Pada 1964, dunia memiliki lima kekuatan nuklir utama, yakni Amerika Serikat, Uni Soviet, Inggris, Prancis, dan China.
Selain negara-negara tersebut, terdapat banyak negara lain yang secara teknologi dianggap mampu mengembangkan senjata nuklir dalam waktu singkat jika memutuskan untuk melakukannya.
Ilustrasi Bom Nuklir Meledak (Pixabay)
Penyebaran teknologi nuklir kemudian menimbulkan kekhawatiran besar bagi pembuat hukum internasional. Saat hanya Amerika Serikat, Inggris, dan Uni Soviet yang memiliki kemampuan serangan nuklir, doktrin pencegahan masih dianggap dapat menjaga keseimbangan.

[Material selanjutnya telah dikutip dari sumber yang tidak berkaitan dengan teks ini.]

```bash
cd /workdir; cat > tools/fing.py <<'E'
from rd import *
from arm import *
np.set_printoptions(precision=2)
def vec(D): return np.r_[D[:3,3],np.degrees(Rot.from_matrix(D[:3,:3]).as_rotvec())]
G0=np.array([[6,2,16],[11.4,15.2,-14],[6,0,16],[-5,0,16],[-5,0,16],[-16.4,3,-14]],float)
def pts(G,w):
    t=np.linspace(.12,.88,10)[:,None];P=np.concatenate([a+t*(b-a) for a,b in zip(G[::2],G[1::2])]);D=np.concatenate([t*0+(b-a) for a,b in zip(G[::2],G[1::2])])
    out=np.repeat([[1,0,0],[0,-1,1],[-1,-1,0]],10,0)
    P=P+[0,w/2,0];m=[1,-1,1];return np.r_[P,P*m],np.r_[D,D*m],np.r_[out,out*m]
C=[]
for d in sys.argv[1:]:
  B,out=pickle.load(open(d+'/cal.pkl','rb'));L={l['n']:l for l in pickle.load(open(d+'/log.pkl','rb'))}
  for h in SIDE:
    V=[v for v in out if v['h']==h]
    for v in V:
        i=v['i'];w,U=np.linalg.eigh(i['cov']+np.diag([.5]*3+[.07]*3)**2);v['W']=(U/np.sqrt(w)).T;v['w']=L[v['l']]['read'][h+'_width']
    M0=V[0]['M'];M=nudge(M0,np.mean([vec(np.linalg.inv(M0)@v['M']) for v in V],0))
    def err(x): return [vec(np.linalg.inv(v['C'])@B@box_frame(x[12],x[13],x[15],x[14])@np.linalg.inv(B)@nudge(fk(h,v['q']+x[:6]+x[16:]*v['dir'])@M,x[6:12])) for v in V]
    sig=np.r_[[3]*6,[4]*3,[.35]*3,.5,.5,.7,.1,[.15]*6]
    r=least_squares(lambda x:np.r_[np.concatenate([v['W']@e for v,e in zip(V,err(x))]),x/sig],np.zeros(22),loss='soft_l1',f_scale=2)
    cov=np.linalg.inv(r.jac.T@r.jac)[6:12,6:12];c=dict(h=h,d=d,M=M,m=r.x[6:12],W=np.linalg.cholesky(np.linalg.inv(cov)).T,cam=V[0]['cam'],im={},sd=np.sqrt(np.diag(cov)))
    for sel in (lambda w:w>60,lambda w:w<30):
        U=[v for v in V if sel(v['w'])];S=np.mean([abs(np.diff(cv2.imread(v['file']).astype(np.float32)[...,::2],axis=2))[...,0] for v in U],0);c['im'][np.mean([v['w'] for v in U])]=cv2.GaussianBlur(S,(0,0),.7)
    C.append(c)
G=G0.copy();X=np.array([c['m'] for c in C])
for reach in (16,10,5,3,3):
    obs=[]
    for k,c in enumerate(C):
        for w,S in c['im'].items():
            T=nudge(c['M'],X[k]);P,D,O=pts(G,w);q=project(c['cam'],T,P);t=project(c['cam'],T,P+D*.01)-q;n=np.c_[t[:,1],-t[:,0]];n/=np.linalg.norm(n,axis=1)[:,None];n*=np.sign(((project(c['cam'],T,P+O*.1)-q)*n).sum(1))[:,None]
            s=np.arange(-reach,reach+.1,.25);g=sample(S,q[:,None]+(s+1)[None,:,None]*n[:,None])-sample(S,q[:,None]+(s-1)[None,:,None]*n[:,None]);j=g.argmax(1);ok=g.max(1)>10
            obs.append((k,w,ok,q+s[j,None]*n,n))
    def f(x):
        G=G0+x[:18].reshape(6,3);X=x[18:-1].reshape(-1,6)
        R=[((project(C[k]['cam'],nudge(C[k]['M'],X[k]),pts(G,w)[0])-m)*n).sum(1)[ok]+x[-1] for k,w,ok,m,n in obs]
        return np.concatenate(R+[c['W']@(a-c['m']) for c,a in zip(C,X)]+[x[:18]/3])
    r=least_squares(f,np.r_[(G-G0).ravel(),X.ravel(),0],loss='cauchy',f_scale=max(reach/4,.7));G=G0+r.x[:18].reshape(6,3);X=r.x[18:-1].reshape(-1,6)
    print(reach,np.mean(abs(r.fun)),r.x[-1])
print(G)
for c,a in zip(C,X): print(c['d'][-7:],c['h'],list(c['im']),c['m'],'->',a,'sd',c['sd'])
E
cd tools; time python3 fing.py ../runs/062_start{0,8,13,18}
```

Karena kedua kubu dalam Perang Dingin memiliki persediaan senjata besar dan kemampuan membalas serangan, perang nuklir diyakini akan menyebabkan kehancuran bersama sehingga masing-masing pihak cenderung menghindari konflik langsung.
"Namun, jika lebih banyak negara, khususnya negara-negara berkembang yang berada di pinggiran keseimbangan kekuatan antara dua negara adidaya Perang Dingin mencapai kemampuan nuklir, keseimbangan ini berisiko terganggu dan sistem pencegahan akan terancam. Selain itu, jika negara-negara dengan sengketa perbatasan yang rawan konflik mampu menyerang dengan senjata nuklir, kemungkinan terjadinya perang nuklir dengan dampak global yang sesungguhnya meningkat. Hal ini juga menyebabkan negara-negara nuklir ragu-ragu untuk berbagi teknologi nuklir dengan negara-negara berkembang, bahkan teknologi yang dapat digunakan untuk aplikasi damai," begitu laman milik pemerintah AS itu menuliskan.